Przypomnijmy, iż Marek Kwapisiewicz funkcję prezesa Miejskiego Zakładu Komunikacji w Bełchatowie objął w czerwcu ub. roku, czyli nieco ponad miesiąc po zakończonych wyborach samorządowych, w których wyścig o fotel prezydenta Bełchatowa wygrał Patryk Marjan. Nominacja nowego szefa miejskiej spółki nie była wówczas zaskoczeniem. Kwapisiewicz to postać doskonale znana w lokalnej polityce, podczas kampanii przed wyborami samorządowymi dał się poznać jako bliski współpracownik urzędującego w tej chwili prezydenta. Kwapisiewicz bezskutecznie ubiegał się o mandat radnego powiatu. Z list Konfederacji startował również w wyborach do Parlamentu Europejskiego. W tym przypadku również bez pomyślnego finału.
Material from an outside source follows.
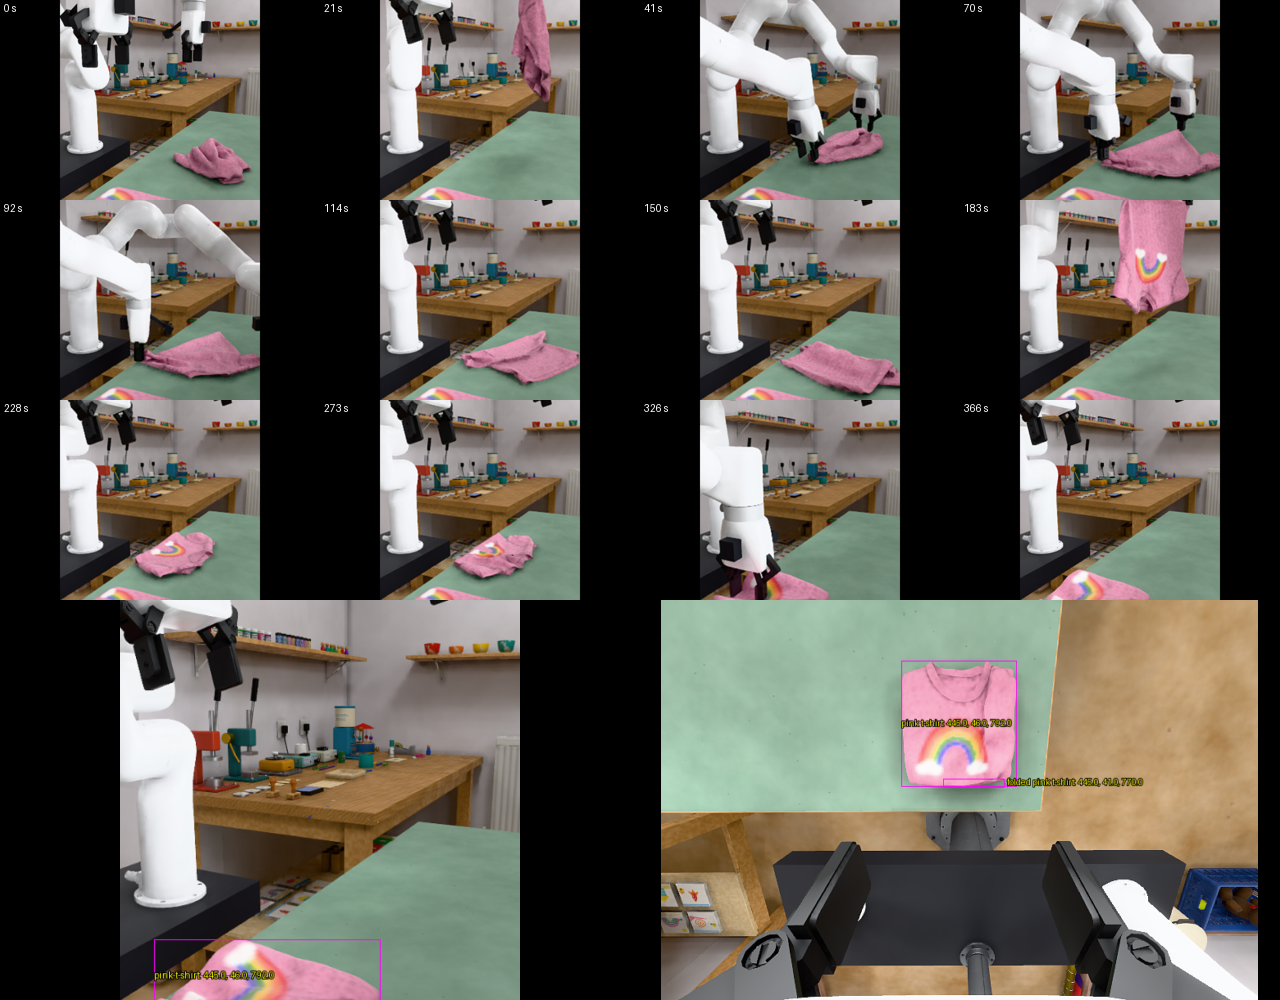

Marek Kwapisiewicz do MZK Bełchatów przeszedł z Bestgumu, spółki zależnej PGE, która specjalizuje się w wulkanizacji taśm przenośnikowych oraz produkcji płyt gumowych.
- Znikam z Bestgumu na dłużej, żeby swoimi umiejętnościami wesprzeć miasto Bełchatów, za które odpowiedzialność wziął Patryk Marjan, a wraz z nim nasze środowisko – napisał w mediach społecznościowych Marek Kwapisiewicz rok temu, gdy przechodził do MZK.
Okazuje się, po dwunastu miesiącach bliski współpracownik prezydenta miasta nie będzie już wspierał miasta swoimi umiejętnościami, przynajmniej jako prezes miejskiej spółki. Udało się potwierdzić, iż złożył rezygnację.
- Pan Marek Kwapisiewicz z powodów osobistych złożył rezygnację z pełnienia funkcji prezesa Miejskiego Zakładu Komunikacji Sp. z o.o. w Bełchatowie. Jego rezygnacja została przyjęta – poinformował bełchatowski magistrat.